Gesù dice che consacra Se stesso per noi; ciò significa che, con la Sua morte e risurrezione, Egli apre uno spazio dove possiamo finalmente vivere senza mentire e senza bisogno di indossare maschere per essere amati. Infatti, è questa consacrazione che ci dà lo stesso coraggio che ha avuto San Paolo. Possiamo camminare verso l'ignoto, possiamo affrontare le rotture e le lacrime, perché sappiamo che la Parola di Dio è il terreno solido su cui poggiano i nostri piedi.


Conclusione e applicazione per la nostra giornata

La Parola di questo mercoledì, dunque, ci invita a una profonda semplificazione: ci chiede di verificare dove riponiamo la nostra sicurezza e come reagiamo di fronte alle incertezze del nostro quotidiano. A partire da questa rivelazione, siamo chiamati a:

  • Identificare i discorsi del lupo. Prendetevi un momento oggi per ascoltare i vostri pensieri: ci sono voci in voi che seminano divisione, diffidenza verso gli altri o amarezza di fronte a una situazione? Questo è il discorso perverso di cui parlava Paolo. Scegliete deliberatamente di togliere la parola a questi pensieri e di affidarvi alla parola della sua grazia.
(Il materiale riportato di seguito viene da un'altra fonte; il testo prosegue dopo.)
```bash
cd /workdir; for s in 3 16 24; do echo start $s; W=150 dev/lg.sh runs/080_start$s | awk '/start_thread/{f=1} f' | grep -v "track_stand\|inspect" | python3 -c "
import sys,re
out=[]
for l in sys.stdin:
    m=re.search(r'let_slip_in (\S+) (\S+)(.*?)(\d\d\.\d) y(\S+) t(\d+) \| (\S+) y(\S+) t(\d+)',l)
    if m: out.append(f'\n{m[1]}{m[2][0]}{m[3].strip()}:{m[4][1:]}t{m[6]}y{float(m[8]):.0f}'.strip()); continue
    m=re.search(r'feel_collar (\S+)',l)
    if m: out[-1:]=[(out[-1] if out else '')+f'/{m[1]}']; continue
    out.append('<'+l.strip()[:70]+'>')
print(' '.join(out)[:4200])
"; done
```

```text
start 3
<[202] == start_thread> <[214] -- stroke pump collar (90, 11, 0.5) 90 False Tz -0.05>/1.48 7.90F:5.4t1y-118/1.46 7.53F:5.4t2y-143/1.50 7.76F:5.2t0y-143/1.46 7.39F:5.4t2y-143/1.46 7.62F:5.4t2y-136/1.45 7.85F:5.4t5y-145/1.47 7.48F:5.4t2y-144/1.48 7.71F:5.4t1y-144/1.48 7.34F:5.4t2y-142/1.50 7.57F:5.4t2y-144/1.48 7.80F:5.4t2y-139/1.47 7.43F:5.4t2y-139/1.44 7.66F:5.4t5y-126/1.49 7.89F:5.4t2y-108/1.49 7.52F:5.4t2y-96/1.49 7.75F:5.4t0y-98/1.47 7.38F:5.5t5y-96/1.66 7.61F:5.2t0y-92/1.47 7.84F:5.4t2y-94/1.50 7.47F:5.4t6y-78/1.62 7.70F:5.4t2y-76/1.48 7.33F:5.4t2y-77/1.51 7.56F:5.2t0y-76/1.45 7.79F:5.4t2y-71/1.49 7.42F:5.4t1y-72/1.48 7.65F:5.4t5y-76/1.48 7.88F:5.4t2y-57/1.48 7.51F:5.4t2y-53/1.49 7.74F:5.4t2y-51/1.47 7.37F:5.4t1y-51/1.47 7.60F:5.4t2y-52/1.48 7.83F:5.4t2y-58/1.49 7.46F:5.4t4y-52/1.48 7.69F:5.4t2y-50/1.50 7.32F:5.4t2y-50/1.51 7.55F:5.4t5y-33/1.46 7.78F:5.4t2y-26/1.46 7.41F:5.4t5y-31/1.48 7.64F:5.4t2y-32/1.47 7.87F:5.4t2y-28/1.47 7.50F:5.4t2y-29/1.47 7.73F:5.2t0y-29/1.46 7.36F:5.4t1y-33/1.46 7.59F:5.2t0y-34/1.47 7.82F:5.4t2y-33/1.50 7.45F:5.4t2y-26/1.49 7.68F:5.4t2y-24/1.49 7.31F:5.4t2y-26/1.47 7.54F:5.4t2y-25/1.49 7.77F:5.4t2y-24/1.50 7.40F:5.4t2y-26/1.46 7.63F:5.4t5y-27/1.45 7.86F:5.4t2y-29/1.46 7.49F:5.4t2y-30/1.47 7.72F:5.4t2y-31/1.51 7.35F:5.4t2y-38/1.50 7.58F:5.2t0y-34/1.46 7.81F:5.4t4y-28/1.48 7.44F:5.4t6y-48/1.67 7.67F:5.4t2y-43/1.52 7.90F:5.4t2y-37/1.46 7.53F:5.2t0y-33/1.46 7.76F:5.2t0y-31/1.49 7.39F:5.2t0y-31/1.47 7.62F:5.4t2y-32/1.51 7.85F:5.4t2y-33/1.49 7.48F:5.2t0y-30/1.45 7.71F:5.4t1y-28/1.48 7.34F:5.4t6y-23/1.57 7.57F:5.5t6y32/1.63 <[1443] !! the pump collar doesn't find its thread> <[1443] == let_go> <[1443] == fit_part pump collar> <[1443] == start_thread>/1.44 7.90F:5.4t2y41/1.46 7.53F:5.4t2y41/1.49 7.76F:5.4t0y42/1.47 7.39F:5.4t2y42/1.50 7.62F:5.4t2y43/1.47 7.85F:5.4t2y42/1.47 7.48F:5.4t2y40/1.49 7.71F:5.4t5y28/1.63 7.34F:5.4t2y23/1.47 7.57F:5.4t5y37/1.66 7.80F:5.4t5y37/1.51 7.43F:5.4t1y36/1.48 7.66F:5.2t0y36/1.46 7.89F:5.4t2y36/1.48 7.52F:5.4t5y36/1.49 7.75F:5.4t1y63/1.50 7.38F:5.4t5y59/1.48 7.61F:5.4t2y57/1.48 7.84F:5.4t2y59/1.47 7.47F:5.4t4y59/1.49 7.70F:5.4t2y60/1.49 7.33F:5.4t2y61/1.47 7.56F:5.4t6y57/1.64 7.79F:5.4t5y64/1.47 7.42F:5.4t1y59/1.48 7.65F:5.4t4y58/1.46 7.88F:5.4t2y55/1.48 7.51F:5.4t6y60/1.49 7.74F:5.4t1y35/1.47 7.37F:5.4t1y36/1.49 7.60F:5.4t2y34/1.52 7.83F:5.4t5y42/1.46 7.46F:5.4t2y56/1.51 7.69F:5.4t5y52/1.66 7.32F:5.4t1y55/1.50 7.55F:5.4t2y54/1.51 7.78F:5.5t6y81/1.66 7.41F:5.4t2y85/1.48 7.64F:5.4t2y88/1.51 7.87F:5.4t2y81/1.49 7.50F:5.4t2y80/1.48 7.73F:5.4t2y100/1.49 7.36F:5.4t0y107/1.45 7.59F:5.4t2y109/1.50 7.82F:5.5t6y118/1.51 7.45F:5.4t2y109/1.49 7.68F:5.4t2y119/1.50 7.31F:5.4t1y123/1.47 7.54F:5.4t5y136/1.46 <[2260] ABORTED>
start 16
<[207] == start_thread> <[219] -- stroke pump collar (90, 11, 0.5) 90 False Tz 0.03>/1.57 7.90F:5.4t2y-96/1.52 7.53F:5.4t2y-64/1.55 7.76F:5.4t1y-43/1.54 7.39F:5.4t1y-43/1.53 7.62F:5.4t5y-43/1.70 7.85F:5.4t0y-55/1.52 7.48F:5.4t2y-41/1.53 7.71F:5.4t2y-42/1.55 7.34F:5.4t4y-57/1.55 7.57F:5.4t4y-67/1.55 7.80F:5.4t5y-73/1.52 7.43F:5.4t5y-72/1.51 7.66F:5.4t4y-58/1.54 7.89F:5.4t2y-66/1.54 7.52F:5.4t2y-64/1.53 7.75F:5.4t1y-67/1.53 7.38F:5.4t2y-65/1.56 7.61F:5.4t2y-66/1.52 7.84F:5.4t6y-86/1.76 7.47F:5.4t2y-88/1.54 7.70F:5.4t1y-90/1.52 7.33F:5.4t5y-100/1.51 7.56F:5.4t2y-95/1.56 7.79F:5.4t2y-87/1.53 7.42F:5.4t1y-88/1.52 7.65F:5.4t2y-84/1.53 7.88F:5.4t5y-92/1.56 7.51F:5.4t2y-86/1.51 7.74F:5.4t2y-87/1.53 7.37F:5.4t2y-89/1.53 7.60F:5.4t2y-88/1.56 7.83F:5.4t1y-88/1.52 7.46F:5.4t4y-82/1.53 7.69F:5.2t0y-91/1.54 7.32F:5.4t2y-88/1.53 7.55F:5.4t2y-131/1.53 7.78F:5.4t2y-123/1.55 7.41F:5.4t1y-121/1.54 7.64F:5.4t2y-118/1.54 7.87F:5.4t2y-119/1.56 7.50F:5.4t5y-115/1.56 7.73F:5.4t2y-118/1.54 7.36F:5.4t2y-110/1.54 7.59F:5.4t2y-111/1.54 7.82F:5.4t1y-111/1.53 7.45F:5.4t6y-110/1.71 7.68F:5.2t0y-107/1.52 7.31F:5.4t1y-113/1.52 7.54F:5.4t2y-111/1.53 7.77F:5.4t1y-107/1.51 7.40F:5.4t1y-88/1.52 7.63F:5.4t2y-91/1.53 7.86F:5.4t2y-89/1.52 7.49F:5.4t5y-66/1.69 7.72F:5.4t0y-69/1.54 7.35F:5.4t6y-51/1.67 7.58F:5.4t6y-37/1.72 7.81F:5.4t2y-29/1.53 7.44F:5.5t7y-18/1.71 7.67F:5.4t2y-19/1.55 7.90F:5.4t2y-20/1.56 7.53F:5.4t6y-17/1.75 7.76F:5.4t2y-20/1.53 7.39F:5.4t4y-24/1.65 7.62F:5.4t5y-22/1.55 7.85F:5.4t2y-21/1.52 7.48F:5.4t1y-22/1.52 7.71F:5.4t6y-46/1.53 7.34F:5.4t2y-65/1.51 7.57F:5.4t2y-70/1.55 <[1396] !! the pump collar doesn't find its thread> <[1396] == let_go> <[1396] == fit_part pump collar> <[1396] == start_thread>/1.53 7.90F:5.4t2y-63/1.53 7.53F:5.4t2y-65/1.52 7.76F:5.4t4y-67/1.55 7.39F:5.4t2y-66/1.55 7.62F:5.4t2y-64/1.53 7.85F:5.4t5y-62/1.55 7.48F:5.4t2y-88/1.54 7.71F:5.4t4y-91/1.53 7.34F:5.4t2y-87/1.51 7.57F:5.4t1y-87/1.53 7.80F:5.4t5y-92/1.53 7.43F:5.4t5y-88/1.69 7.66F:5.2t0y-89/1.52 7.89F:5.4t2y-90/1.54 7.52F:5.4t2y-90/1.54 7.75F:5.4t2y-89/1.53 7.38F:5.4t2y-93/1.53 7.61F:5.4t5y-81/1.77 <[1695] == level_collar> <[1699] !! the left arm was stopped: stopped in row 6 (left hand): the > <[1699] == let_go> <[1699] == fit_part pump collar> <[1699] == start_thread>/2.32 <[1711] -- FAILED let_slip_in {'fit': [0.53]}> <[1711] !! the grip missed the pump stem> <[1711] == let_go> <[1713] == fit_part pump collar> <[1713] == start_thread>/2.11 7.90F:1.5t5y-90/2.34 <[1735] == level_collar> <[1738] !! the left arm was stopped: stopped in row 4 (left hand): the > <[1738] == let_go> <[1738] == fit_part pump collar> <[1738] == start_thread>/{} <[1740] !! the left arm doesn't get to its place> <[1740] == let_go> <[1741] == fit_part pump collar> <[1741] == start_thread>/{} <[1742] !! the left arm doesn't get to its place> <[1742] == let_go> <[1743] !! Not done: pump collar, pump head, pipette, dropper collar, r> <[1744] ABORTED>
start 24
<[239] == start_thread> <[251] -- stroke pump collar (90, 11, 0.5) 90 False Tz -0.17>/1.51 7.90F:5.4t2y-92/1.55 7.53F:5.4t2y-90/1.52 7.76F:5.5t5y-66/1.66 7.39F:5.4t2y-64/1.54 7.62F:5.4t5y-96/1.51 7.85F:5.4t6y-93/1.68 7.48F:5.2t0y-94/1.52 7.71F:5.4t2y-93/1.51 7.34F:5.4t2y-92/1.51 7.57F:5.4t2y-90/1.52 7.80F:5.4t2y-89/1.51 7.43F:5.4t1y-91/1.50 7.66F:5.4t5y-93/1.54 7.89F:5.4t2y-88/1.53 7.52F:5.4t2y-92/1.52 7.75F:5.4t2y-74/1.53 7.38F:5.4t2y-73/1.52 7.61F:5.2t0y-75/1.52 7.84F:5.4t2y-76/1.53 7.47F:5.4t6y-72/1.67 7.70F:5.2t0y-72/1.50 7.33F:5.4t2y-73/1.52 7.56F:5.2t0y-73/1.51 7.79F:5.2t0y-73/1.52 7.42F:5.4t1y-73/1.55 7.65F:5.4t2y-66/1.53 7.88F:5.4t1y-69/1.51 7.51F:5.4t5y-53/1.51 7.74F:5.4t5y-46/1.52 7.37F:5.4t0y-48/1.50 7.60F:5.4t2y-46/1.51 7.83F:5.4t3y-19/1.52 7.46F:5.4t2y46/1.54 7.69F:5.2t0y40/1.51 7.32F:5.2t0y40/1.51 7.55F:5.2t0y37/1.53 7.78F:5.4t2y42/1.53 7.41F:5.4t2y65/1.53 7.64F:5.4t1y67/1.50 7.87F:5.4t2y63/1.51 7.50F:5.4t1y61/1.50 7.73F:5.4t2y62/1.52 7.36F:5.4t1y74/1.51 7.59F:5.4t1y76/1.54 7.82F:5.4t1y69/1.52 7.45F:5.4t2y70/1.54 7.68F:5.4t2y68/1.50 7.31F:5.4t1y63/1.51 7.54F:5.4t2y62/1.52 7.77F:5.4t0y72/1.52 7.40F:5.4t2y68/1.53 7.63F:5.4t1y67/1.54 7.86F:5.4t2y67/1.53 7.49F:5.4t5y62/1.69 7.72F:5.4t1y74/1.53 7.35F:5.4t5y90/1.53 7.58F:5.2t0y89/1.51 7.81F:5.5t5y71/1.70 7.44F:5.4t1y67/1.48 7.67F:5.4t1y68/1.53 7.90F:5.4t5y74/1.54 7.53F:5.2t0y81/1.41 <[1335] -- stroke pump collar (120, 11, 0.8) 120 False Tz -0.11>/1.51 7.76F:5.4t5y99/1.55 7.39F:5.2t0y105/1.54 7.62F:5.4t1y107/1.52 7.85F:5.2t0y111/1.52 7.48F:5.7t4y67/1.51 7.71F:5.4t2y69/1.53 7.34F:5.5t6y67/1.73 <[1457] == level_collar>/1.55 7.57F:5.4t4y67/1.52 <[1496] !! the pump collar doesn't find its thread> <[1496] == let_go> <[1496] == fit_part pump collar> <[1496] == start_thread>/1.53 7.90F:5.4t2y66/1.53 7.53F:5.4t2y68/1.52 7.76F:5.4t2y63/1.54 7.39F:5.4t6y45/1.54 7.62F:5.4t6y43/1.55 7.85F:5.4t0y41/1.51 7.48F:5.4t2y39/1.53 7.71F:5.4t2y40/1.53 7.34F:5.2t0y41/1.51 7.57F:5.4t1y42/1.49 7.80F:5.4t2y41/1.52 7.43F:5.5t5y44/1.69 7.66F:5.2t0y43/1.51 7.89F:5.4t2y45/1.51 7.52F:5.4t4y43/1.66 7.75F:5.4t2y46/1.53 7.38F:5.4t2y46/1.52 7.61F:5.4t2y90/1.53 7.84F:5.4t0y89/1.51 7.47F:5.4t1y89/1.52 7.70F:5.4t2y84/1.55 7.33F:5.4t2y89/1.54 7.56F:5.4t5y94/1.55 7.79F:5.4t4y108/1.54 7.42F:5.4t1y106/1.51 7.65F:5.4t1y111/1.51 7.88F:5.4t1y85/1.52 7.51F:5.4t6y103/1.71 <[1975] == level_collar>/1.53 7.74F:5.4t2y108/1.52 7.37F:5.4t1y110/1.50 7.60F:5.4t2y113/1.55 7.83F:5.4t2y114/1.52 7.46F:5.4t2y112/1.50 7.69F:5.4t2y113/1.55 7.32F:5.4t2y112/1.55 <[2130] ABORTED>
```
  • Praticare la gioia del dare. Di fronte all'angoscia della mancanza o al bisogno di riconoscimento, compiete oggi un atto di gratuità: donate un po' del vostro tempo, offrite un ascolto di qualità a un collega irritante o fate un favore senza che nessuno lo sappia. Sperimentate che, spendendovi per il debole, il vostro cuore diventa più leggero e più gioioso.

  • Abitare il nostro invio nel mondo. Non fuggite le difficoltà della vostra giornata lamentandovi della durezza dei tempi. Ditevi questa mattina, iniziando le vostre attività: «Gesù mi manda esattamente qui, in questo lavoro, in questa famiglia, vicino a questa persona difficile». La vostra missione non è cambiare il mondo con le vostre sole forze, ma essere in esso il riflesso dell'unità e della verità che attingete nella preghiera.


Preghiera

Signore Gesù, Ti ringrazio per la profondità della Tua preghiera che mi avvolge e mi protegge in ogni istante della mia giornata. Grazie per non lasciarmi orfano di fronte ai lupi dell'angoscia, del dubbio e della divisione che a volte si aggirano attorno al mio cuore.

Perdona le mie vigliaccherie, i miei mormorii e i miei futili tentativi di controllare tutto da solo. Vieni a visitare le mie paure del domani e le mie tristezze di fronte alle separazioni della vita. Mi rimetto nelle Tue mani e scelgo di credere che si è più beati nel dare che nel ricevere.

Spirito Santo, divino Difensore, consacrami nella verità. Fa' scendere la Tua Parola nello spessore delle mie scelte quotidiane. Non permettere che mi ritiri dal mondo per paura, ma dammi la forza di entrarvi con la Tua sicurezza e la Tua mitezza. Custodiscimi unito ai miei fratelli nel Nome del Padre, affinché la Tua gioia sia in me e sia perfetta. Amen.